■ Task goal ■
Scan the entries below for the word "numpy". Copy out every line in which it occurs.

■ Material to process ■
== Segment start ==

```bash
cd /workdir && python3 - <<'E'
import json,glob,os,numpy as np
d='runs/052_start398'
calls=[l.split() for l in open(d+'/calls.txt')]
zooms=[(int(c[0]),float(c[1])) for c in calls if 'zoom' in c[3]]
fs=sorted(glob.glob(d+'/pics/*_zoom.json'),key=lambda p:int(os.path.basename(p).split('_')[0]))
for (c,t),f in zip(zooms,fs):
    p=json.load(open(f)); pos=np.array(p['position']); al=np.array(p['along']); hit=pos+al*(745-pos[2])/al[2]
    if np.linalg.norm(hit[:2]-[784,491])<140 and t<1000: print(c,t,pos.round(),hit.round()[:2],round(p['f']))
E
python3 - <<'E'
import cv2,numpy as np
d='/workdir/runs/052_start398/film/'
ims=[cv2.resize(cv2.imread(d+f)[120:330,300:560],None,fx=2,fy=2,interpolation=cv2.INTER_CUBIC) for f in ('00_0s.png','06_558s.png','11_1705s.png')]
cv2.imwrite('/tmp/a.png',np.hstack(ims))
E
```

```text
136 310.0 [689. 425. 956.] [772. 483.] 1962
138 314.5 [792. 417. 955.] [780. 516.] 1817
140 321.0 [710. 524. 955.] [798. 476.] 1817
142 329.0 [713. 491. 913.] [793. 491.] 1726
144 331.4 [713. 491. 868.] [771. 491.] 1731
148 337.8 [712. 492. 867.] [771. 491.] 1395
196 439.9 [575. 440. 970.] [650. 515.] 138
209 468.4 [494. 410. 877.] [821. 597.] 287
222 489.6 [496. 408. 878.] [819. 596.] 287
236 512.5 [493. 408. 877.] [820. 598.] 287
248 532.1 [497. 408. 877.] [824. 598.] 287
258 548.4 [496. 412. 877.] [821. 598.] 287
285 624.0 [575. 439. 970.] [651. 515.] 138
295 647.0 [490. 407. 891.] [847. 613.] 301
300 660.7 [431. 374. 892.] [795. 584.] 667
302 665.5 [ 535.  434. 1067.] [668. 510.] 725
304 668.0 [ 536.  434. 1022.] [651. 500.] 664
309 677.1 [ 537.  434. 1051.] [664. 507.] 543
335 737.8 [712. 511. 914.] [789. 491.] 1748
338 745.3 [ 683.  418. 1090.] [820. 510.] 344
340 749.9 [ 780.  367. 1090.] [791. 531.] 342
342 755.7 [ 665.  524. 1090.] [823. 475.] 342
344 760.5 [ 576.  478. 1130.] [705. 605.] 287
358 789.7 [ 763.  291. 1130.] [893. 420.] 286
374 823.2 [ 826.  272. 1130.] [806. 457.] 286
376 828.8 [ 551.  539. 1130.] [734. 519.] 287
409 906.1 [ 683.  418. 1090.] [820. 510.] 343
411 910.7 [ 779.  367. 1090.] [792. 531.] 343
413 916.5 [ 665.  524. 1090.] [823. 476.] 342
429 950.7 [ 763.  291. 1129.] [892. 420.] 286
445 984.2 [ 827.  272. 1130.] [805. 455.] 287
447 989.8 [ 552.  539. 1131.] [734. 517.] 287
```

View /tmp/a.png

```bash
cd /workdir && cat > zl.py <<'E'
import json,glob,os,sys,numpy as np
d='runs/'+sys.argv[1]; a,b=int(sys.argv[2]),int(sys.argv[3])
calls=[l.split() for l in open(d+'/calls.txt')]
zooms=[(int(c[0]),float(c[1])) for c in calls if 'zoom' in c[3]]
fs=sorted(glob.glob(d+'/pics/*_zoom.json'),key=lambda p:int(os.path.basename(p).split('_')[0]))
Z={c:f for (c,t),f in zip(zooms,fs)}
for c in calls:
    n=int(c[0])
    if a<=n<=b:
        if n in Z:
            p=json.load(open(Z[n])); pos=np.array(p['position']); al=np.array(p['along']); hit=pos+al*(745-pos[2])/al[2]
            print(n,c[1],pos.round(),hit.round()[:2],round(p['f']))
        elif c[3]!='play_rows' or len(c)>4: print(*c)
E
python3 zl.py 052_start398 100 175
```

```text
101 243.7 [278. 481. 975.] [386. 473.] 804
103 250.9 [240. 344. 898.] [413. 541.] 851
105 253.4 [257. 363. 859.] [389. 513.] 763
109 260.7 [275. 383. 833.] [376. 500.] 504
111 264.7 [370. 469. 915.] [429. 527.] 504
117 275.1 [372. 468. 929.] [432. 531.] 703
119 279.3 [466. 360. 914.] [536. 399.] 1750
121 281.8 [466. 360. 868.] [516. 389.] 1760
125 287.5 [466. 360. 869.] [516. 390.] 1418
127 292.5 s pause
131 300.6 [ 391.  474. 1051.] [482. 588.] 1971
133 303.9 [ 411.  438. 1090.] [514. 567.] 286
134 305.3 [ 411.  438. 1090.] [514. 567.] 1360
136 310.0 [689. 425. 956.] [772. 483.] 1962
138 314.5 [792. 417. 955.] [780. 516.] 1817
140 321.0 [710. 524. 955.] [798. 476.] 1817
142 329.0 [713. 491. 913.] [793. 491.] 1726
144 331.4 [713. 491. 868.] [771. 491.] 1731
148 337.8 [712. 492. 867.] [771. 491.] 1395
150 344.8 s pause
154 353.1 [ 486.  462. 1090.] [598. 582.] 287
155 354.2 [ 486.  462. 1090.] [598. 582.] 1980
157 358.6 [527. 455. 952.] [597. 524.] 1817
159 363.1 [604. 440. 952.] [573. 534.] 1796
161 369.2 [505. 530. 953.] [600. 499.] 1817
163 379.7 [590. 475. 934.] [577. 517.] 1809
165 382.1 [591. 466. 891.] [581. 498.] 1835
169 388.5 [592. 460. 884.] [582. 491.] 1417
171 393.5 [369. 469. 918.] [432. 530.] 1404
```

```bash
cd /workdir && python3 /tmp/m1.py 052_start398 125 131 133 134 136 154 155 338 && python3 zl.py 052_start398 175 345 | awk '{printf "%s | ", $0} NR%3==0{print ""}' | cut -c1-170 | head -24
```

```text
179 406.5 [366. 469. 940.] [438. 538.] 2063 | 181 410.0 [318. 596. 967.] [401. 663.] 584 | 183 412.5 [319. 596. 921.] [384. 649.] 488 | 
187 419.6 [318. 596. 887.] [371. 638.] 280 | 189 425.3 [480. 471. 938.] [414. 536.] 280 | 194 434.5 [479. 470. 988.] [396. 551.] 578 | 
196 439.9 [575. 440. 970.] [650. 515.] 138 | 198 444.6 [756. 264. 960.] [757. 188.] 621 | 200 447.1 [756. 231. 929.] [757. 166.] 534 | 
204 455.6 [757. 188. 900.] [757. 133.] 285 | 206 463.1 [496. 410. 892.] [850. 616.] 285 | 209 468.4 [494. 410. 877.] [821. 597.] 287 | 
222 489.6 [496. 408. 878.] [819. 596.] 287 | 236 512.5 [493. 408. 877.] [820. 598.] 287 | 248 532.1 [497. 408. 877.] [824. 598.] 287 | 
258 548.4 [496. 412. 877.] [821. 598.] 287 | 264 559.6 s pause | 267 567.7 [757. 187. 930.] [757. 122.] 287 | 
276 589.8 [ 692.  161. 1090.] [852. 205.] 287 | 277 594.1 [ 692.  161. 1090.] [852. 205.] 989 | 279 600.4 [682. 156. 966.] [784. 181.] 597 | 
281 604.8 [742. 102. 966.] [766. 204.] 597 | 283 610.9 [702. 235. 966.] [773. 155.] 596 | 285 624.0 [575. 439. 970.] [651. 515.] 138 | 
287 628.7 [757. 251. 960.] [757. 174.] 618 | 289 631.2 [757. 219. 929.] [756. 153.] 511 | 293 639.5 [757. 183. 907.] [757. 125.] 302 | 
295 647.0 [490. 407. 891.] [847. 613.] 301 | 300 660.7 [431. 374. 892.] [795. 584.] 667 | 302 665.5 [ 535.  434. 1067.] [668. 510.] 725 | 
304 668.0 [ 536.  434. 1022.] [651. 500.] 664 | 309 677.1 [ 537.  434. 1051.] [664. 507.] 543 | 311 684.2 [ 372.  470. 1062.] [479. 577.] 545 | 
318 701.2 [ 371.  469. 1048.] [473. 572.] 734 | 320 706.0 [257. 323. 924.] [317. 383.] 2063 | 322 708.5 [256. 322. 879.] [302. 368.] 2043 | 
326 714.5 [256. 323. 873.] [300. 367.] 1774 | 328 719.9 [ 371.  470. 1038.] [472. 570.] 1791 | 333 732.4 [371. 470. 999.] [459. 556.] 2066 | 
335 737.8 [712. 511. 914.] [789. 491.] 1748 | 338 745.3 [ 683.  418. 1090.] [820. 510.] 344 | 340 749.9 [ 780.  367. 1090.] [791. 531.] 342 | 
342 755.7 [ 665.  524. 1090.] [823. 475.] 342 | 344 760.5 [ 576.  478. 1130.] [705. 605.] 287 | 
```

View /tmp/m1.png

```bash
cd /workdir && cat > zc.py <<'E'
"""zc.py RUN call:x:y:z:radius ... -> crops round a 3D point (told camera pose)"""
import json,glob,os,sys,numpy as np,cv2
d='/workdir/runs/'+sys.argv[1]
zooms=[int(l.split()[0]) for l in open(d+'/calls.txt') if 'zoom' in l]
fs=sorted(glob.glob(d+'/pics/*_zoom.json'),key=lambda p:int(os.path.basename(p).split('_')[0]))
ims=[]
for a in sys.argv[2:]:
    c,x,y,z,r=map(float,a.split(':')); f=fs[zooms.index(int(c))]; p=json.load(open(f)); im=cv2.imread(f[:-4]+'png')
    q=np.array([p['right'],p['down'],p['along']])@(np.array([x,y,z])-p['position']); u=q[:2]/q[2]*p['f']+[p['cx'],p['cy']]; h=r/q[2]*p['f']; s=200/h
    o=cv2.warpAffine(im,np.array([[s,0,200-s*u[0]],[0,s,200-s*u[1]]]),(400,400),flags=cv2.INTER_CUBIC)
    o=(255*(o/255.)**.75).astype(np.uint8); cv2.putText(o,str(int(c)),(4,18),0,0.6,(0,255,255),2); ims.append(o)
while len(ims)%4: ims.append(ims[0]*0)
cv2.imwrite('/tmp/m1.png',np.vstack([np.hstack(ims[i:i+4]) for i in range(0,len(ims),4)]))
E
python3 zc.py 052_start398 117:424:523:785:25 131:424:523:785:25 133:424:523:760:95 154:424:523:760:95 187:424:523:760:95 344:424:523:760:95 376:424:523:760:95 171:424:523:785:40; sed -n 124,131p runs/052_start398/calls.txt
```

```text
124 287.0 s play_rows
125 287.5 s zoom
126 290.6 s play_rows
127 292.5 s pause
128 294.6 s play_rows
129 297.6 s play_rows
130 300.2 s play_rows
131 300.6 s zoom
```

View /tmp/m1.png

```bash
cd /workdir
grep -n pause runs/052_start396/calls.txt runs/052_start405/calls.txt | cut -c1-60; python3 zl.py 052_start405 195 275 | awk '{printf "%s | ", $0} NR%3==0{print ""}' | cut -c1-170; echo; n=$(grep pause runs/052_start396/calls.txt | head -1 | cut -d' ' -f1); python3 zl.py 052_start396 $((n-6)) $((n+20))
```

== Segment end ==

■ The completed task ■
import json,glob,os,numpy as np
import cv2,numpy as np
import json,glob,os,sys,numpy as np
import json,glob,os,sys,numpy as np,cv2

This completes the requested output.